Hard Data + Higher Math = Better Outcomes.
You hear it all the time: history repeats itself. In insurance, history holds outsized importance, in part because it is what governs the future. How claims have been handled in the past largely indicates how they will be handled today. Yet the industry’s longstanding best practices for analyzing historical data—combining some basic rules featuring only a handful of variables, supported by intuition and hunches—has invariably led to less-than-optimal outcomes and wasteful expenditures. Conventional wisdom is undoubtedly fallible.

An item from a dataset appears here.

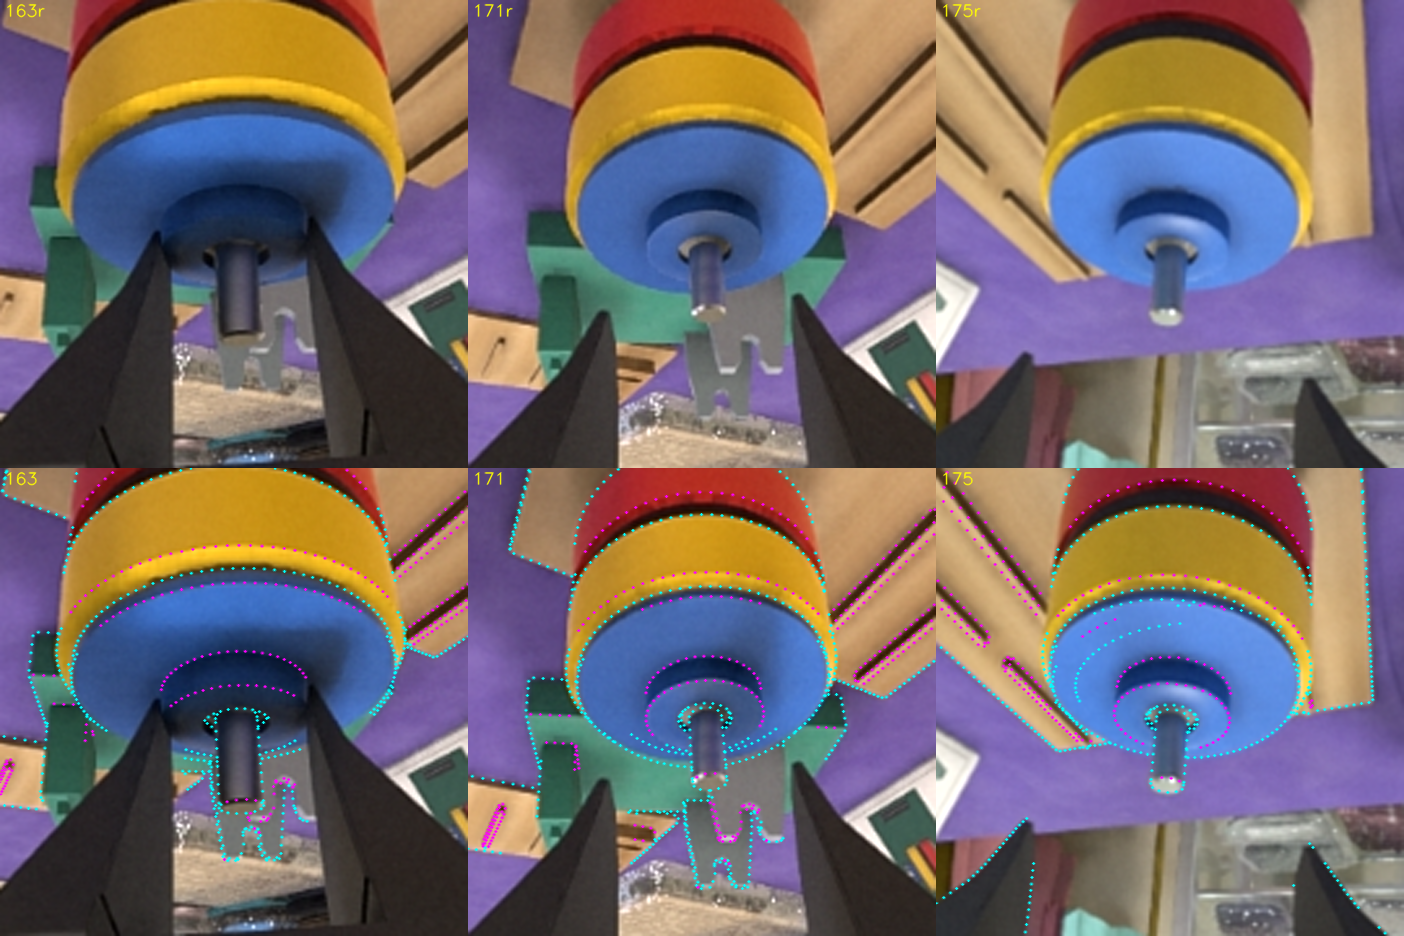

The arrival of predictive modeling in commercial insurance lines promises to go a long way toward improving that situation. It brings greater mathematical muscle to the table. Industry leaders such as Zurich are putting vast resources behind applying disciplined, statistical techniques to large quantities of data, including data beyond internal historical data, such as industry and census data. By considering many variables simultaneously and sorting out the underlying relationships, customers gain greater insight into claims cost drivers and can focus on interventions that provide the greatest benefit. Preexisting ideas don’t need to dictate as the data speaks for itself, producing greater insights.
The earliest applications of predictive modeling in claims were in fraud detection—identifying characteristics that suggested a claim might be suspicious and need further investigation. The upfront work required for predictive modeling—assembling, collecting and “cleaning” vast quantities of data—required a large investment. Once the foundation is in place, the process gets easier; smaller, incremental investments are needed to move on to models for other issues like severity and propensity. Severity refers to the likely final cost of the claim after all the factors have been considered: in workers’ compensation, for example, severity is broken down into medical cost and the associated wage, or indemnity, cost. Propensity identifies the likelihood that a claim will be a lost-time claim as opposed to a medical-only claim.
“There are almost as many applications for predictive modeling as there are business problems,” says Tom Barger, Director, Zurich Services Corporation, Zurich in North America Claims.
Predictive modeling has helped clarify the notion, for example, that the same injury can have different values in different industries in different states. Such modeling helps put the right claim professional on the claim from the beginning, in terms of the skill level needed. From an efficiency standpoint, the insured gains better, more cost-effective outcomes by paying only for needed expertise and getting proactively managed—not over-handled—claims.
“You want to use appropriately skilled resources when it’s a simple claim,” says George Hansen, Chief Financial Officer, Zurich in North America Claims. “Similarly, when you have something severe and complex, you want to make sure that you have more experienced claim professionals on the case so they can be proactive in identifying issues. For example, in workers’ compensation, we might find characteristics that a claim may benefit from having medical oversight in place sooner. The claimant can get appropriate treatment earlier in the process or make sure there isn’t overtreatment. This allows us to better manage the loss costs.”
“The experienced claim professional has the skill to identify the potential issues with the claim early enough to say, ‘I can see where this is headed—we need to intervene with a proactive return to work plan,’ or, ‘I need to get a nurse involved immediately,’” Barger says.
In workers’ compensation, many customers focus on the severity of a claim. Barger notes that the true bottom line is the total cost of risk, and says that predictive modeling has helped to show the complicated dance between severity and frequency. Its ability to shed light on this relationship will only increase moving forward, to the benefit of both insurer and insured.
“Simply because you have ‘lower severity’ doesn’t necessarily mean you’re getting the best outcome from a total cost of risk standpoint,” Barger says. “The industry hasn’t woken up to that yet. It will start weaving the severity and frequency models together, along with the expenses, to develop a total cost of risk approach for customers.”